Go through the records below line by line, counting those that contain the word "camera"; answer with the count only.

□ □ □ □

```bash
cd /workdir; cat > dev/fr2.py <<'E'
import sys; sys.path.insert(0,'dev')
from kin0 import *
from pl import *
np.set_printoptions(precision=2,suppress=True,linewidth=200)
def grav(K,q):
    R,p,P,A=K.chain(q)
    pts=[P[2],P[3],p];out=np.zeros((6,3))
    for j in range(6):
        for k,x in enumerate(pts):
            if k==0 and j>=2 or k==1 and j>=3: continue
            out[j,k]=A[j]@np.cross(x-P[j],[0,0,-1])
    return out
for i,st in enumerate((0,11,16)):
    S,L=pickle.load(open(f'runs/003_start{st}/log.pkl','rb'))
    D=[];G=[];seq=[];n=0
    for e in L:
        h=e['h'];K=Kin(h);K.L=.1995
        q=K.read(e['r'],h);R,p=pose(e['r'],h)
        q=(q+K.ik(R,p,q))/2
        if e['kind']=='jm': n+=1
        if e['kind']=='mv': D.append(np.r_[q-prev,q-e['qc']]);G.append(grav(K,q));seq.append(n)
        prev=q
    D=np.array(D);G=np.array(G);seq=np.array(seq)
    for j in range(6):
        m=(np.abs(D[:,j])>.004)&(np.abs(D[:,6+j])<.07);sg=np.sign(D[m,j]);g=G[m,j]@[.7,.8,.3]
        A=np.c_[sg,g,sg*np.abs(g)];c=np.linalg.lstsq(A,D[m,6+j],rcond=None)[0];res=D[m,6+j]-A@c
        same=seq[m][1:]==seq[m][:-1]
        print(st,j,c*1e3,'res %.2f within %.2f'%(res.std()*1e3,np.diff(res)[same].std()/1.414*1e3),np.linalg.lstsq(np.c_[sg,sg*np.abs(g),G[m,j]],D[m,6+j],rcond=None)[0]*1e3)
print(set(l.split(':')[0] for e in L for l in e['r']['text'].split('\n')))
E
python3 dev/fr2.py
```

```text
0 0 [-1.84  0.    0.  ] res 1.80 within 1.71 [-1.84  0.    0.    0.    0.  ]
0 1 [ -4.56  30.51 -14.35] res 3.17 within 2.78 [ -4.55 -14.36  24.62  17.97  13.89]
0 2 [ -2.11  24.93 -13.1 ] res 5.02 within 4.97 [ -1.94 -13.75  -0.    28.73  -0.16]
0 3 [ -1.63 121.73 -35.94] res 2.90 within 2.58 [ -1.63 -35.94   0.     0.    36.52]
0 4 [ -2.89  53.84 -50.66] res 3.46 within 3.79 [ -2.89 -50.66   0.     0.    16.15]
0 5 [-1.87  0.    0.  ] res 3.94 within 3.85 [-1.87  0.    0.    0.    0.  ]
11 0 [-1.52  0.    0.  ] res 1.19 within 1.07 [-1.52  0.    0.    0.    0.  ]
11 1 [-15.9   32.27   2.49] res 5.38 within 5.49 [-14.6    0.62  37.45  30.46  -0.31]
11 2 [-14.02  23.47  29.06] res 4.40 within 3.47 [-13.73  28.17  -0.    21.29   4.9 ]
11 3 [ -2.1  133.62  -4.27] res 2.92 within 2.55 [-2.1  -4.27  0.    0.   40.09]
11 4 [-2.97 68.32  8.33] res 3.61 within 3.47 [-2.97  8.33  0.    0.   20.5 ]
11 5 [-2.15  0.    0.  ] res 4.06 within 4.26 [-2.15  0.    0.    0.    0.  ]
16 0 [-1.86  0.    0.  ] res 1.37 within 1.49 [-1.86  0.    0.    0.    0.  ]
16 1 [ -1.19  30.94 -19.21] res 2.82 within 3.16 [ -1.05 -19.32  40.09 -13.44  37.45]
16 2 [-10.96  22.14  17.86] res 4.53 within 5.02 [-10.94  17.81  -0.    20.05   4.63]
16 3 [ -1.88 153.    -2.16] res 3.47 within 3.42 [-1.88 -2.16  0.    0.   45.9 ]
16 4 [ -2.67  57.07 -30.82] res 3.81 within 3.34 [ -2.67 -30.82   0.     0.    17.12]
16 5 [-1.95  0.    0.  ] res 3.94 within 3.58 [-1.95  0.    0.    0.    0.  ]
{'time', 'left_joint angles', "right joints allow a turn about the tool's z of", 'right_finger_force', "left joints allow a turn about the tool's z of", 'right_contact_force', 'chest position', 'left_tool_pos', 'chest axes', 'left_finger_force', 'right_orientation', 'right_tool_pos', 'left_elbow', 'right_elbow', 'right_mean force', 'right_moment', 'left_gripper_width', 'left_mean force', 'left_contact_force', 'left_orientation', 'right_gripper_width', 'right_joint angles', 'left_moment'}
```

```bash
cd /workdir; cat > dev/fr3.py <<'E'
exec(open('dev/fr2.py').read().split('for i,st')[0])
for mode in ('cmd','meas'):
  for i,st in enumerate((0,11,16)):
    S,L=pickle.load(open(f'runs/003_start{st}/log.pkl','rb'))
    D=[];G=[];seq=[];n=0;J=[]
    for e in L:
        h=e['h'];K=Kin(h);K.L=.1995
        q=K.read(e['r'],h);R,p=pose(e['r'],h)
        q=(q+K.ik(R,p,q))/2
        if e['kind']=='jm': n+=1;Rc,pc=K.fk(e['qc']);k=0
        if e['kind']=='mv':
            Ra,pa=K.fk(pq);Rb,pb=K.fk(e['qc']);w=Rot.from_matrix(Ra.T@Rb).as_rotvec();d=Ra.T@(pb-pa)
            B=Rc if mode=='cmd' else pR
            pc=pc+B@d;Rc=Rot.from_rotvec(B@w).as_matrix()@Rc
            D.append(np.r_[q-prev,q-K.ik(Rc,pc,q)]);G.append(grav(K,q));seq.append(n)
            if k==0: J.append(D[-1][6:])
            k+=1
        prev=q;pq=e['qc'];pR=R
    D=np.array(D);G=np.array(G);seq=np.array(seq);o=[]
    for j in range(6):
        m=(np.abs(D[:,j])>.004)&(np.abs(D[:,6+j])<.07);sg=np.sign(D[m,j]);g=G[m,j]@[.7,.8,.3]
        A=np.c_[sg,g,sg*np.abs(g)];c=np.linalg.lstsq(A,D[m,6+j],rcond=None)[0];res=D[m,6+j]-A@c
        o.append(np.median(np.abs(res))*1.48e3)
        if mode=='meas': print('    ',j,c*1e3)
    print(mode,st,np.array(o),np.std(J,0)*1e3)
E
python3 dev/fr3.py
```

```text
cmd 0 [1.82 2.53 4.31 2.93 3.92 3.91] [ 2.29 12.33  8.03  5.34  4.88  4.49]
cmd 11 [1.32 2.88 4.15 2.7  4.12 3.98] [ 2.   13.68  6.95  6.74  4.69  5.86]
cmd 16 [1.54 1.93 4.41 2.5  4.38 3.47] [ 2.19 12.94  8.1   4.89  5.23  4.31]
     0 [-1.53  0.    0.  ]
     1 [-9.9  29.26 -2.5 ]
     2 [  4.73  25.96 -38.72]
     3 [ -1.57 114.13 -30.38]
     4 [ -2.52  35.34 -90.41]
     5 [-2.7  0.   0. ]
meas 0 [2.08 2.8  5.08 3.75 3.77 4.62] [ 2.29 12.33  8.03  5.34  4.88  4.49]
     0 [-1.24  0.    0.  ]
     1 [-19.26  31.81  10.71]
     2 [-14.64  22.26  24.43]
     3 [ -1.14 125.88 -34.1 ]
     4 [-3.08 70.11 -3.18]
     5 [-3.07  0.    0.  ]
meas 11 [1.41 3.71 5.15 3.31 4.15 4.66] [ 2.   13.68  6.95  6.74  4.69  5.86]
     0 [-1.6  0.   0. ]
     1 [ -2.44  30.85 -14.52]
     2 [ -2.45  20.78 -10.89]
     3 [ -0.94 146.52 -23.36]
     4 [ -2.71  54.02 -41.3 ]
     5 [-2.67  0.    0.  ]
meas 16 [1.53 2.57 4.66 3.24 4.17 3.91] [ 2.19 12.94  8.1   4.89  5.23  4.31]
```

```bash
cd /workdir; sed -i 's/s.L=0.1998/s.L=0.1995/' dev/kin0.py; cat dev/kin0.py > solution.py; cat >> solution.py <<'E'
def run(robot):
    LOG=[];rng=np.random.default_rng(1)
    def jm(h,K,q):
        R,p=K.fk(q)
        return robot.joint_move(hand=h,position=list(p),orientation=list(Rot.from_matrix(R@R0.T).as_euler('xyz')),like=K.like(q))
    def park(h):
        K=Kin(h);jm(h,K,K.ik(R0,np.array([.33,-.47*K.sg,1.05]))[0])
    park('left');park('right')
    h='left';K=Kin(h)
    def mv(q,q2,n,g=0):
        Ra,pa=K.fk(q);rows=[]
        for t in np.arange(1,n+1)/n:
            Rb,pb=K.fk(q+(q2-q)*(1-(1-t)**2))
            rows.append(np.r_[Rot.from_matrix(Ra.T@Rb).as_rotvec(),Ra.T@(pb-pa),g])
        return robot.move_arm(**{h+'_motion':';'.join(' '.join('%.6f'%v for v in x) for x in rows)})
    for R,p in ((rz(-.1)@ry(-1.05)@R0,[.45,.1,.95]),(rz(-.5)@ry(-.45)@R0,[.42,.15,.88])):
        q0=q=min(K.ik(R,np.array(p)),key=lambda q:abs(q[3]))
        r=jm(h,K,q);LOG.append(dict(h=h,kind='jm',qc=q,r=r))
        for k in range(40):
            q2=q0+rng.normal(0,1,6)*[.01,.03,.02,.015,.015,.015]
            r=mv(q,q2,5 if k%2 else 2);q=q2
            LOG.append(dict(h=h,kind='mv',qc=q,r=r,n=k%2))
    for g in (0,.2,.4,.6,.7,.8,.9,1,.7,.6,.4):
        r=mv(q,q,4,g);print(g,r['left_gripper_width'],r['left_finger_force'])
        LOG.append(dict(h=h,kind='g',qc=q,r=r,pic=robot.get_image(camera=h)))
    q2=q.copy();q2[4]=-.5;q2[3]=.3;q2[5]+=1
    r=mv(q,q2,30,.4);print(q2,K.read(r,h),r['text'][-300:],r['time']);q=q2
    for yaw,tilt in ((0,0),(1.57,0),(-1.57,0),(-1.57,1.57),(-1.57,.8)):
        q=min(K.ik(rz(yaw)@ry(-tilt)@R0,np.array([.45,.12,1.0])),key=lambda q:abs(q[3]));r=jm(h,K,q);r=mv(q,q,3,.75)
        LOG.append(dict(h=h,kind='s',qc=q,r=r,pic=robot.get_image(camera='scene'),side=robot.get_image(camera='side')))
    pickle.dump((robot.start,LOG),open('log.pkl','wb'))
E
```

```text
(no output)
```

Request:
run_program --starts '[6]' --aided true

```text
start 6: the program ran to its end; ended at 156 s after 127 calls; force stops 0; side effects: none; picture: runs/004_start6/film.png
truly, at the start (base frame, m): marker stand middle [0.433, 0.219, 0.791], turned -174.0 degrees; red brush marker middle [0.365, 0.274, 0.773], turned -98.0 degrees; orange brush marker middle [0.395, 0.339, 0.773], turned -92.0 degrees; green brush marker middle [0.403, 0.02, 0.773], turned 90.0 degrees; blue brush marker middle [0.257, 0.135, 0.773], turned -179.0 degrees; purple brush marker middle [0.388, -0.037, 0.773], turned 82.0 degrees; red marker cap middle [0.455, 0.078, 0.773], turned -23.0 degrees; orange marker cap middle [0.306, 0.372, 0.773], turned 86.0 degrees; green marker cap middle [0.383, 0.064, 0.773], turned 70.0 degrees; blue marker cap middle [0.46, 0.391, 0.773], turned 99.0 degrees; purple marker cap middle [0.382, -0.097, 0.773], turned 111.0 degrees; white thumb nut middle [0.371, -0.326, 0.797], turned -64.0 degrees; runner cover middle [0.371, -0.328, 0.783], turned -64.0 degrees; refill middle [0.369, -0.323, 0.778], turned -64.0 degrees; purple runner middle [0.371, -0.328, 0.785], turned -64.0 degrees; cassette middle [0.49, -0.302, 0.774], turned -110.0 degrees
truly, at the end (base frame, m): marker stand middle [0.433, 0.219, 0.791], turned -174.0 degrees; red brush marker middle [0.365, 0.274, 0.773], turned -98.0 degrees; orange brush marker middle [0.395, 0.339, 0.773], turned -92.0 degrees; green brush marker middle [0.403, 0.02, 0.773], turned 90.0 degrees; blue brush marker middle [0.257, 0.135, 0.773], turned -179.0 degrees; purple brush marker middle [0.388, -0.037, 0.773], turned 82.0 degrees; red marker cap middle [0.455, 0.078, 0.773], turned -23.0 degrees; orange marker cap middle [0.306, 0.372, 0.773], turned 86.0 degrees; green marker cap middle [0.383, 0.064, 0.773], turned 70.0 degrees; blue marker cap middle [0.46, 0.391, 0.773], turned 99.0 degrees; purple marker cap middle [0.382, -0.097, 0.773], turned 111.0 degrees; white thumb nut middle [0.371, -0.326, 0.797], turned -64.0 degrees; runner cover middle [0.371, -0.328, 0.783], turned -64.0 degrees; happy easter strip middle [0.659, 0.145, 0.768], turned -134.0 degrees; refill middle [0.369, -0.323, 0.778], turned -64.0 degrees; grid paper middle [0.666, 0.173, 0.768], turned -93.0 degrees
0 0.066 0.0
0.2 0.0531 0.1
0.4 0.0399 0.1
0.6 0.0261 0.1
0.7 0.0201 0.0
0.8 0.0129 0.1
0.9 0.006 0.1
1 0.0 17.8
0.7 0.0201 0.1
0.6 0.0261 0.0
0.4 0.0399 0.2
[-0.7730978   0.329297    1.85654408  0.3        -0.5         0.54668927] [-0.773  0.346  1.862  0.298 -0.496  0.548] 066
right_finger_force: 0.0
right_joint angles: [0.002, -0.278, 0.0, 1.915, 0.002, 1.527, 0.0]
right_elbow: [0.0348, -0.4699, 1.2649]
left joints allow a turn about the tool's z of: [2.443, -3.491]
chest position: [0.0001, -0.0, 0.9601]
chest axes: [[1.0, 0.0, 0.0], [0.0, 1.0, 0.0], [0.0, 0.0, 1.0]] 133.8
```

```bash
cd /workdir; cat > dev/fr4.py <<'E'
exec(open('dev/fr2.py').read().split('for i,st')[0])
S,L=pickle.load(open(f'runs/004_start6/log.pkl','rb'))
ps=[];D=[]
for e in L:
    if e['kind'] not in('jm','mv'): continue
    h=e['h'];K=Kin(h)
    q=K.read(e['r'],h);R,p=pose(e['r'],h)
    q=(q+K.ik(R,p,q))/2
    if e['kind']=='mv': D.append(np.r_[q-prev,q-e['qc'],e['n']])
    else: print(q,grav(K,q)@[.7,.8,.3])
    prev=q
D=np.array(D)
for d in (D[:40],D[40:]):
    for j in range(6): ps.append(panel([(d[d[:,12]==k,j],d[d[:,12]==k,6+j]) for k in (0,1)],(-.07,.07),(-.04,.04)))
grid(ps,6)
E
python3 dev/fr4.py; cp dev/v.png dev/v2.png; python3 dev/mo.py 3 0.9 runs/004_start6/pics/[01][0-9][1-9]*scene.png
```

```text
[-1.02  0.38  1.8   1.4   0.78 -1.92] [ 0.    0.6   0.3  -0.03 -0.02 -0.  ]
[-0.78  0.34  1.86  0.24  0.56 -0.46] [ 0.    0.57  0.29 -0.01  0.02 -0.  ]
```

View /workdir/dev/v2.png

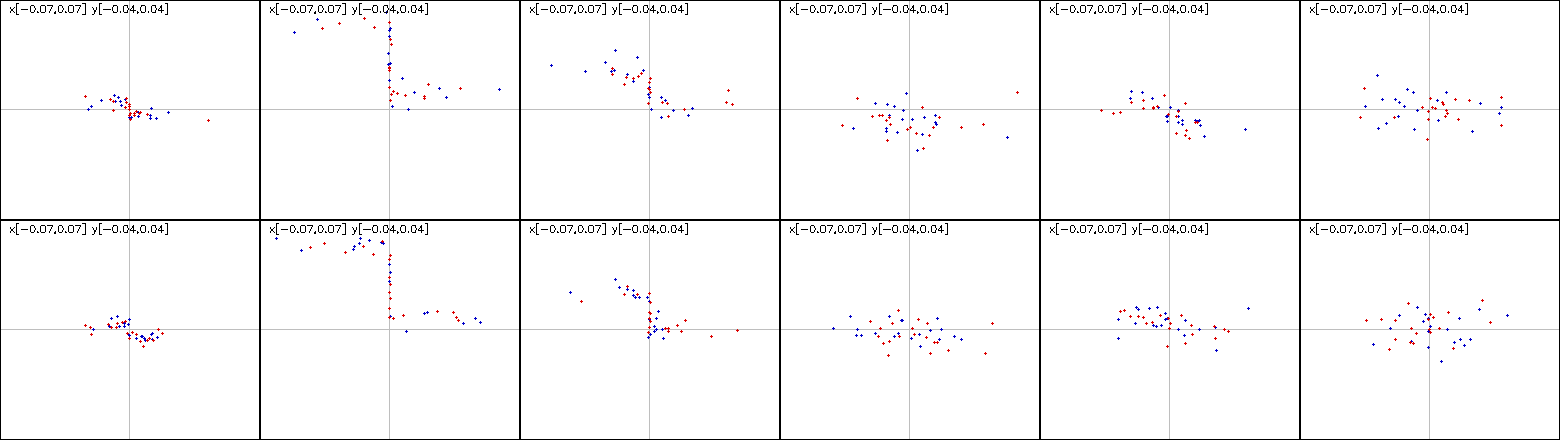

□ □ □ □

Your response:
2